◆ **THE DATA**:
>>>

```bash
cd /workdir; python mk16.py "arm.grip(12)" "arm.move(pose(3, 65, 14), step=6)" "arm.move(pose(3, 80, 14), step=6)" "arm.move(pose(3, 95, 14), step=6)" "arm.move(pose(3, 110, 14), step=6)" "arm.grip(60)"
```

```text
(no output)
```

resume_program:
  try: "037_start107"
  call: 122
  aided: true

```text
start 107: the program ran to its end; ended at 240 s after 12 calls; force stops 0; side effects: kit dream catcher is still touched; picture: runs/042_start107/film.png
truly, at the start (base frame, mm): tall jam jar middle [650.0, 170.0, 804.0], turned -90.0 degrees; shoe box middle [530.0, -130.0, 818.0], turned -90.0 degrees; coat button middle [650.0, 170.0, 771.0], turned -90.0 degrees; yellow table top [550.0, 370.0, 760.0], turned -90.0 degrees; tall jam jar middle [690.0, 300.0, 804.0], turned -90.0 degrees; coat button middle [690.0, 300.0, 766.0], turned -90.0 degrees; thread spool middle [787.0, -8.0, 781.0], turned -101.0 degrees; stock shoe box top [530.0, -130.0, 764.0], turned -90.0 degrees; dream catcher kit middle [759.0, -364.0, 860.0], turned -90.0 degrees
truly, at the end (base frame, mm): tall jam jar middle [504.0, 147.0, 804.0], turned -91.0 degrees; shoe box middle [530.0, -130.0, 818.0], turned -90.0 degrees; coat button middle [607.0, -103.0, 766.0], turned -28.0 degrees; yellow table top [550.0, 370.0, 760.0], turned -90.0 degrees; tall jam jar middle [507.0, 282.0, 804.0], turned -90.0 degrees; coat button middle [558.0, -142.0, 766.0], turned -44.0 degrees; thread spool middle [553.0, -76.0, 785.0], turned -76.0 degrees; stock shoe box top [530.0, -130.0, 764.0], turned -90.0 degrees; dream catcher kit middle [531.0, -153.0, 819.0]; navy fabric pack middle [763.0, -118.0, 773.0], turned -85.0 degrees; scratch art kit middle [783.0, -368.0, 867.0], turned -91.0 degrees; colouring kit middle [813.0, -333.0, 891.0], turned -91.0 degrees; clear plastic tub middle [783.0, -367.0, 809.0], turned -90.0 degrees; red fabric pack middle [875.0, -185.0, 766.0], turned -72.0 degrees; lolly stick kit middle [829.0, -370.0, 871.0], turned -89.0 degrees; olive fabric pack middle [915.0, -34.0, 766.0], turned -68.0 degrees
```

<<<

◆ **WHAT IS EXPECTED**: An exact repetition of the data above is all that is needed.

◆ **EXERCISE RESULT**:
```bash
cd /workdir; python mk16.py "arm.grip(12)" "arm.move(pose(3, 65, 14), step=6)" "arm.move(pose(3, 80, 14), step=6)" "arm.move(pose(3, 95, 14), step=6)" "arm.move(pose(3, 110, 14), step=6)" "arm.grip(60)"
```

```text
(no output)
```

resume_program:
  try: "037_start107"
  call: 122
  aided: true

```text
start 107: the program ran to its end; ended at 240 s after 12 calls; force stops 0; side effects: kit dream catcher is still touched; picture: runs/042_start107/film.png
truly, at the start (base frame, mm): tall jam jar middle [650.0, 170.0, 804.0], turned -90.0 degrees; shoe box middle [530.0, -130.0, 818.0], turned -90.0 degrees; coat button middle [650.0, 170.0, 771.0], turned -90.0 degrees; yellow table top [550.0, 370.0, 760.0], turned -90.0 degrees; tall jam jar middle [690.0, 300.0, 804.0], turned -90.0 degrees; coat button middle [690.0, 300.0, 766.0], turned -90.0 degrees; thread spool middle [787.0, -8.0, 781.0], turned -101.0 degrees; stock shoe box top [530.0, -130.0, 764.0], turned -90.0 degrees; dream catcher kit middle [759.0, -364.0, 860.0], turned -90.0 degrees
truly, at the end (base frame, mm): tall jam jar middle [504.0, 147.0, 804.0], turned -91.0 degrees; shoe box middle [530.0, -130.0, 818.0], turned -90.0 degrees; coat button middle [607.0, -103.0, 766.0], turned -28.0 degrees; yellow table top [550.0, 370.0, 760.0], turned -90.0 degrees; tall jam jar middle [507.0, 282.0, 804.0], turned -90.0 degrees; coat button middle [558.0, -142.0, 766.0], turned -44.0 degrees; thread spool middle [553.0, -76.0, 785.0], turned -76.0 degrees; stock shoe box top [530.0, -130.0, 764.0], turned -90.0 degrees; dream catcher kit middle [531.0, -153.0, 819.0]; navy fabric pack middle [763.0, -118.0, 773.0], turned -85.0 degrees; scratch art kit middle [783.0, -368.0, 867.0], turned -91.0 degrees; colouring kit middle [813.0, -333.0, 891.0], turned -91.0 degrees; clear plastic tub middle [783.0, -367.0, 809.0], turned -90.0 degrees; red fabric pack middle [875.0, -185.0, 766.0], turned -72.0 degrees; lolly stick kit middle [829.0, -370.0, 871.0], turned -89.0 degrees; olive fabric pack middle [915.0, -34.0, 766.0], turned -68.0 degrees
```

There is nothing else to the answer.